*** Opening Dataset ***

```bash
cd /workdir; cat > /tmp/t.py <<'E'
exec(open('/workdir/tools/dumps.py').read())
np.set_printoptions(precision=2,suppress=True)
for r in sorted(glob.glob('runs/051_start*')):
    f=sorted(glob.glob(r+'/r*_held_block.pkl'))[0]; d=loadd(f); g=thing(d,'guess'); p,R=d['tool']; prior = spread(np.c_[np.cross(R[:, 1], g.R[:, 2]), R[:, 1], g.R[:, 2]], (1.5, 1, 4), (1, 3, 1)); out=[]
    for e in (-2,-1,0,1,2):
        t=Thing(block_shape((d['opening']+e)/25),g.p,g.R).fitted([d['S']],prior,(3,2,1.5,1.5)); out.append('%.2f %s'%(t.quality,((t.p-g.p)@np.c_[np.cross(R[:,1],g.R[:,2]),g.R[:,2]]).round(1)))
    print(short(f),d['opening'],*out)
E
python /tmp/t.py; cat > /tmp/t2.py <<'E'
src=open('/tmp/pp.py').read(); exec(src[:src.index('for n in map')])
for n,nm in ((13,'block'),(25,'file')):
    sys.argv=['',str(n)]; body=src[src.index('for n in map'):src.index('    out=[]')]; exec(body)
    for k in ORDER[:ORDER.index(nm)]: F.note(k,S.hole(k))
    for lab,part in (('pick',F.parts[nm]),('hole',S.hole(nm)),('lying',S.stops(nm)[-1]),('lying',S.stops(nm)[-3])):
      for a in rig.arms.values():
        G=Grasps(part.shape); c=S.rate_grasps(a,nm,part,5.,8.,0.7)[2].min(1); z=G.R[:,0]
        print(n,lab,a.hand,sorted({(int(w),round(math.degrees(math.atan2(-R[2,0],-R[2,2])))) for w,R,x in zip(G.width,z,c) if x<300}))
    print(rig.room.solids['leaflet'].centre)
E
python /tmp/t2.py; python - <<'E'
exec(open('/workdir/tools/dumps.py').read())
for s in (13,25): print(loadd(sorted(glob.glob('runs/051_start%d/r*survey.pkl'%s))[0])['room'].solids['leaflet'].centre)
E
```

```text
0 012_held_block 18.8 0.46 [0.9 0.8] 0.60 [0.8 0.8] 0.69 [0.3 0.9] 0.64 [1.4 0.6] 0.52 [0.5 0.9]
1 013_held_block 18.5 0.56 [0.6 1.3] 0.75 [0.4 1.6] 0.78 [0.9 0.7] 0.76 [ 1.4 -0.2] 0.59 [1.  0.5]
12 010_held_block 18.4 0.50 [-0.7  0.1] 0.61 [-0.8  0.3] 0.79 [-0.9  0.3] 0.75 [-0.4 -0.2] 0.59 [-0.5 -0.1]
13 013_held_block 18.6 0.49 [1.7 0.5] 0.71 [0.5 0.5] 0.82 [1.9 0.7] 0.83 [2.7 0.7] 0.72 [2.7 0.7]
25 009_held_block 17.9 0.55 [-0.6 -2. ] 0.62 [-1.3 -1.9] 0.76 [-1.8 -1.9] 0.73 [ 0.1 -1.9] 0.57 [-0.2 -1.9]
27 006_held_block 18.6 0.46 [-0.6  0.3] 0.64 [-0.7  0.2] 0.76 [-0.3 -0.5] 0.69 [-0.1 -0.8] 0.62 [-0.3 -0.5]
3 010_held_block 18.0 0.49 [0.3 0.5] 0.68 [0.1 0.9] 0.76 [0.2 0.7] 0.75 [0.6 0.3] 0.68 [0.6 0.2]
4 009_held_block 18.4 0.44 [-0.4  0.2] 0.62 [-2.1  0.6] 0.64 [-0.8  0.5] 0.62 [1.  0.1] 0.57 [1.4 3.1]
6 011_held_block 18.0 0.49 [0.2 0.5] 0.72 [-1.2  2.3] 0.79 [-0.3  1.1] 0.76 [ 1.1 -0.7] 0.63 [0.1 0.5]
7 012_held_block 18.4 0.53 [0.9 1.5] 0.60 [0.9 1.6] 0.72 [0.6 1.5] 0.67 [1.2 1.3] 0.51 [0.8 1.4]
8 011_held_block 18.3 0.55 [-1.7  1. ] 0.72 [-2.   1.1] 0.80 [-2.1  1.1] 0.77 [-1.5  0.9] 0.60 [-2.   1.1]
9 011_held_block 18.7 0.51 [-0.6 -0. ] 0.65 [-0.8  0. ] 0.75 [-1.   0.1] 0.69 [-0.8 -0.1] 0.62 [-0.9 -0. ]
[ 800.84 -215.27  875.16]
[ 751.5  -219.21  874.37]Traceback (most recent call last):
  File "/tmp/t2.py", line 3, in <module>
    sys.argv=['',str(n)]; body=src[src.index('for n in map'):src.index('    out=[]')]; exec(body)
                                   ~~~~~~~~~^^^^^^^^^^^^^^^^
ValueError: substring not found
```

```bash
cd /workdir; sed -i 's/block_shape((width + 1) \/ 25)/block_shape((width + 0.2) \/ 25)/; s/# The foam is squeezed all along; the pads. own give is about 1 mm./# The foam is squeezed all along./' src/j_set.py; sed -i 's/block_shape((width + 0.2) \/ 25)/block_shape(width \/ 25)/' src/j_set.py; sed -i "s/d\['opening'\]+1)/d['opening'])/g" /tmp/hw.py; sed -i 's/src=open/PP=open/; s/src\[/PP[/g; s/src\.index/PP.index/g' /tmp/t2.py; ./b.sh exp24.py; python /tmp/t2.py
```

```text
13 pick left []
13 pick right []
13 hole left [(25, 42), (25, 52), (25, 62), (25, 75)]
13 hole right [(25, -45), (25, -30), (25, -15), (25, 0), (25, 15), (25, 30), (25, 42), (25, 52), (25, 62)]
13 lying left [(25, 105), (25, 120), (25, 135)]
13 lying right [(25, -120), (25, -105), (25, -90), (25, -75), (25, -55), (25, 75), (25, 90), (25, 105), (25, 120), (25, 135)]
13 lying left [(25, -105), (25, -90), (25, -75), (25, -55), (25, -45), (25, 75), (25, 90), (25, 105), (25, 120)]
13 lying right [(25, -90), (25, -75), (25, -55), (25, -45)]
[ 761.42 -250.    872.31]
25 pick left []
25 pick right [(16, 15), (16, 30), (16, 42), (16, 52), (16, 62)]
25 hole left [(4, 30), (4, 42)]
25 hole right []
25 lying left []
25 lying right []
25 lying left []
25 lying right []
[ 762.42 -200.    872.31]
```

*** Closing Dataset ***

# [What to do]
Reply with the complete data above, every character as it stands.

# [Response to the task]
```bash
cd /workdir; cat > /tmp/t.py <<'E'
exec(open('/workdir/tools/dumps.py').read())
np.set_printoptions(precision=2,suppress=True)
for r in sorted(glob.glob('runs/051_start*')):
    f=sorted(glob.glob(r+'/r*_held_block.pkl'))[0]; d=loadd(f); g=thing(d,'guess'); p,R=d['tool']; prior = spread(np.c_[np.cross(R[:, 1], g.R[:, 2]), R[:, 1], g.R[:, 2]], (1.5, 1, 4), (1, 3, 1)); out=[]
    for e in (-2,-1,0,1,2):
        t=Thing(block_shape((d['opening']+e)/25),g.p,g.R).fitted([d['S']],prior,(3,2,1.5,1.5)); out.append('%.2f %s'%(t.quality,((t.p-g.p)@np.c_[np.cross(R[:,1],g.R[:,2]),g.R[:,2]]).round(1)))
    print(short(f),d['opening'],*out)
E
python /tmp/t.py; cat > /tmp/t2.py <<'E'
src=open('/tmp/pp.py').read(); exec(src[:src.index('for n in map')])
for n,nm in ((13,'block'),(25,'file')):
    sys.argv=['',str(n)]; body=src[src.index('for n in map'):src.index('    out=[]')]; exec(body)
    for k in ORDER[:ORDER.index(nm)]: F.note(k,S.hole(k))
    for lab,part in (('pick',F.parts[nm]),('hole',S.hole(nm)),('lying',S.stops(nm)[-1]),('lying',S.stops(nm)[-3])):
      for a in rig.arms.values():
        G=Grasps(part.shape); c=S.rate_grasps(a,nm,part,5.,8.,0.7)[2].min(1); z=G.R[:,0]
        print(n,lab,a.hand,sorted({(int(w),round(math.degrees(math.atan2(-R[2,0],-R[2,2])))) for w,R,x in zip(G.width,z,c) if x<300}))
    print(rig.room.solids['leaflet'].centre)
E
python /tmp/t2.py; python - <<'E'
exec(open('/workdir/tools/dumps.py').read())
for s in (13,25): print(loadd(sorted(glob.glob('runs/051_start%d/r*survey.pkl'%s))[0])['room'].solids['leaflet'].centre)
E
```

```text
0 012_held_block 18.8 0.46 [0.9 0.8] 0.60 [0.8 0.8] 0.69 [0.3 0.9] 0.64 [1.4 0.6] 0.52 [0.5 0.9]
1 013_held_block 18.5 0.56 [0.6 1.3] 0.75 [0.4 1.6] 0.78 [0.9 0.7] 0.76 [ 1.4 -0.2] 0.59 [1.  0.5]
12 010_held_block 18.4 0.50 [-0.7  0.1] 0.61 [-0.8  0.3] 0.79 [-0.9  0.3] 0.75 [-0.4 -0.2] 0.59 [-0.5 -0.1]
13 013_held_block 18.6 0.49 [1.7 0.5] 0.71 [0.5 0.5] 0.82 [1.9 0.7] 0.83 [2.7 0.7] 0.72 [2.7 0.7]
25 009_held_block 17.9 0.55 [-0.6 -2. ] 0.62 [-1.3 -1.9] 0.76 [-1.8 -1.9] 0.73 [ 0.1 -1.9] 0.57 [-0.2 -1.9]
27 006_held_block 18.6 0.46 [-0.6  0.3] 0.64 [-0.7  0.2] 0.76 [-0.3 -0.5] 0.69 [-0.1 -0.8] 0.62 [-0.3 -0.5]
3 010_held_block 18.0 0.49 [0.3 0.5] 0.68 [0.1 0.9] 0.76 [0.2 0.7] 0.75 [0.6 0.3] 0.68 [0.6 0.2]
4 009_held_block 18.4 0.44 [-0.4  0.2] 0.62 [-2.1  0.6] 0.64 [-0.8  0.5] 0.62 [1.  0.1] 0.57 [1.4 3.1]
6 011_held_block 18.0 0.49 [0.2 0.5] 0.72 [-1.2  2.3] 0.79 [-0.3  1.1] 0.76 [ 1.1 -0.7] 0.63 [0.1 0.5]
7 012_held_block 18.4 0.53 [0.9 1.5] 0.60 [0.9 1.6] 0.72 [0.6 1.5] 0.67 [1.2 1.3] 0.51 [0.8 1.4]
8 011_held_block 18.3 0.55 [-1.7  1. ] 0.72 [-2.   1.1] 0.80 [-2.1  1.1] 0.77 [-1.5  0.9] 0.60 [-2.   1.1]
9 011_held_block 18.7 0.51 [-0.6 -0. ] 0.65 [-0.8  0. ] 0.75 [-1.   0.1] 0.69 [-0.8 -0.1] 0.62 [-0.9 -0. ]
[ 800.84 -215.27  875.16]
[ 751.5  -219.21  874.37]Traceback (most recent call last):
  File "/tmp/t2.py", line 3, in <module>
    sys.argv=['',str(n)]; body=src[src.index('for n in map'):src.index('    out=[]')]; exec(body)
                                   ~~~~~~~~~^^^^^^^^^^^^^^^^
ValueError: substring not found
```

```bash
cd /workdir; sed -i 's/block_shape((width + 1) \/ 25)/block_shape((width + 0.2) \/ 25)/; s/# The foam is squeezed all along; the pads. own give is about 1 mm./# The foam is squeezed all along./' src/j_set.py; sed -i 's/block_shape((width + 0.2) \/ 25)/block_shape(width \/ 25)/' src/j_set.py; sed -i "s/d\['opening'\]+1)/d['opening'])/g" /tmp/hw.py; sed -i 's/src=open/PP=open/; s/src\[/PP[/g; s/src\.index/PP.index/g' /tmp/t2.py; ./b.sh exp24.py; python /tmp/t2.py
```

```text
13 pick left []
13 pick right []
13 hole left [(25, 42), (25, 52), (25, 62), (25, 75)]
13 hole right [(25, -45), (25, -30), (25, -15), (25, 0), (25, 15), (25, 30), (25, 42), (25, 52), (25, 62)]
13 lying left [(25, 105), (25, 120), (25, 135)]
13 lying right [(25, -120), (25, -105), (25, -90), (25, -75), (25, -55), (25, 75), (25, 90), (25, 105), (25, 120), (25, 135)]
13 lying left [(25, -105), (25, -90), (25, -75), (25, -55), (25, -45), (25, 75), (25, 90), (25, 105), (25, 120)]
13 lying right [(25, -90), (25, -75), (25, -55), (25, -45)]
[ 761.42 -250.    872.31]
25 pick left []
25 pick right [(16, 15), (16, 30), (16, 42), (16, 52), (16, 62)]
25 hole left [(4, 30), (4, 42)]
25 hole right []
25 lying left []
25 lying right []
25 lying left []
25 lying right []
[ 762.42 -200.    872.31]
```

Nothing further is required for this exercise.